2018-06-20 21:40:12 | 仙台/宮城

 6月13日付河北新報の第30面に、「仙台セントラル今月閉館」「市内唯一、地元資本の映画館」の見出しで、次の記事があった。トップ画像は30面からの借用。

仙台市内で唯一、地元資本によって運営されている映画館「仙台セントラルホール」(青葉区中央)が6月末で閉館することが12日、分かった。インターネット動画の普及などにより映画離れが進み、恒常的な赤字経営に陥っていた。ミニシアター系の新作や旧作の上映に力を入れてきたが赤字体質は改善せず、40年の歴史に幕を下ろす。
 経営主体の合同会社仙台セントラル劇場の小野寺勉代表(63)は「東日本大震災で施設が一部損壊して客足が落ちた上に老朽化も進み、維持が困難」と閉館の理由を説明した。合同会社も解散する方向。

 1979年、青葉区中央通沿いに新築されたビル内で、不動産会社が経営する日乃出セントラル劇場として開館。赤字などのため経営者は3回入れ替わった。2007年からビル所有者の名を冠して桜井薬局セントラルホールとして運営。今年2月、命名権契約が切れて現名称になった。落語家を招いた魅知国(みちのく)仙台寄席、在仙プロダクションによるお笑いライブなども開かれた。
 座席数は154。米映画「シンドラーのリスト」が大ヒットした94年の来館者は年間10万人を超えたが、近年は1万人台にとどまっていた。23日から「セントラル特選さよなら上映」と銘打ち、フィルム映写機による楢山節考など国内の8作品を上映する。

 セントラルの閉館により、仙台市内の映画館はMOVIXX仙台(太白区)、TOHOシネマズ仙台(青葉区)と、それぞれフォーラム運営委員会(山形市)が運営するフォーラム仙台(青葉区)、チネ・ラヴィータ(宮城野区)の計4館となる。

 新聞で初めて仙台セントラルが市内唯一、地元資本の映画館だったことを知った。第18面にも「映画文化に大きな痛手」「監督、ファンら惜しむ声」の見出しで関連記事が載っている。

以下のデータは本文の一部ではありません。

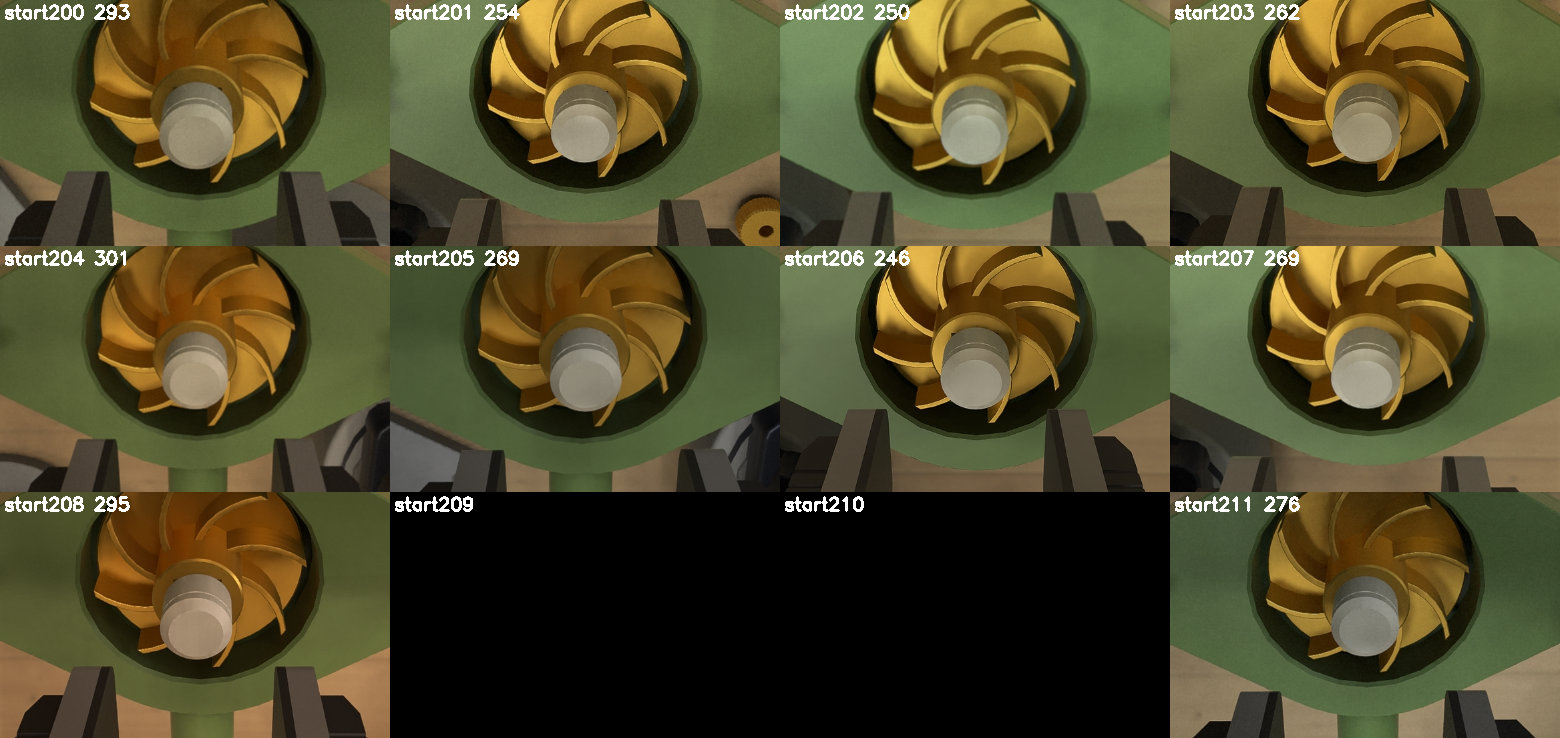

仙台市の映画館仙台セントラルホール(青葉区中央)が今月末閉館することが明らかになった12日、作品を上映した映画監督、催しに出演した音楽家、自主上映会を開いた映画ファンらから惜しむ声が上がった。
地元発の映画を大切にしてくれるありがたい存在だった。閉館は仙台の映画文化にとって大きな痛手だ」。東日本大震災で被災した宮城県南三陸町を舞台とする2本のドキュメンタリー作品を同ホールで上映した映画監督我妻和樹さん(32)=白石市=は肩を落とした。
(中略)
 若林区の無職加藤嘉信さん(74)は2010年ごろから、同ホールの協力を得て平和や命の大切さをテーマとする新作の上映会を数回開いた。「公共施設で上映するより客層が広がるのでありがたかった」と感謝する。
 宮城県内の11館が加盟する県映画協会の加藤慶蔵会長(72)は「力関係の上で配給会社の方が強くなるなど、映画館の経営環境は厳しさを増している。特にセントラルホールのような基盤の弱い館は全国的に閉館が相次いでいる」と説明した。閉館後の施設の使い道は未定。我妻さんらは「何らかの形で営業を再開してほしい」と願っている。

 学生時代から行っていた映画館が閉館するのは本当に寂しい。かつて仙台駅前には日乃出会館仙台東宝劇場があったが、郊外型シネコンに押され、これ等も閉館している。
 私が初めて仙台セントラルで映画を見たのは学生時代の春休み。今から40年近くも前なので、開館して間もなかった頃だ。見たのはリバイバルされた『追憶』だったが、ロバート・レッドフォードがとにかく格好良かったのを憶えている。この映画館では様々な映画を見たが、『デューン/砂の惑星』『トップガン』そして『シンドラーのリスト』もここで見ている。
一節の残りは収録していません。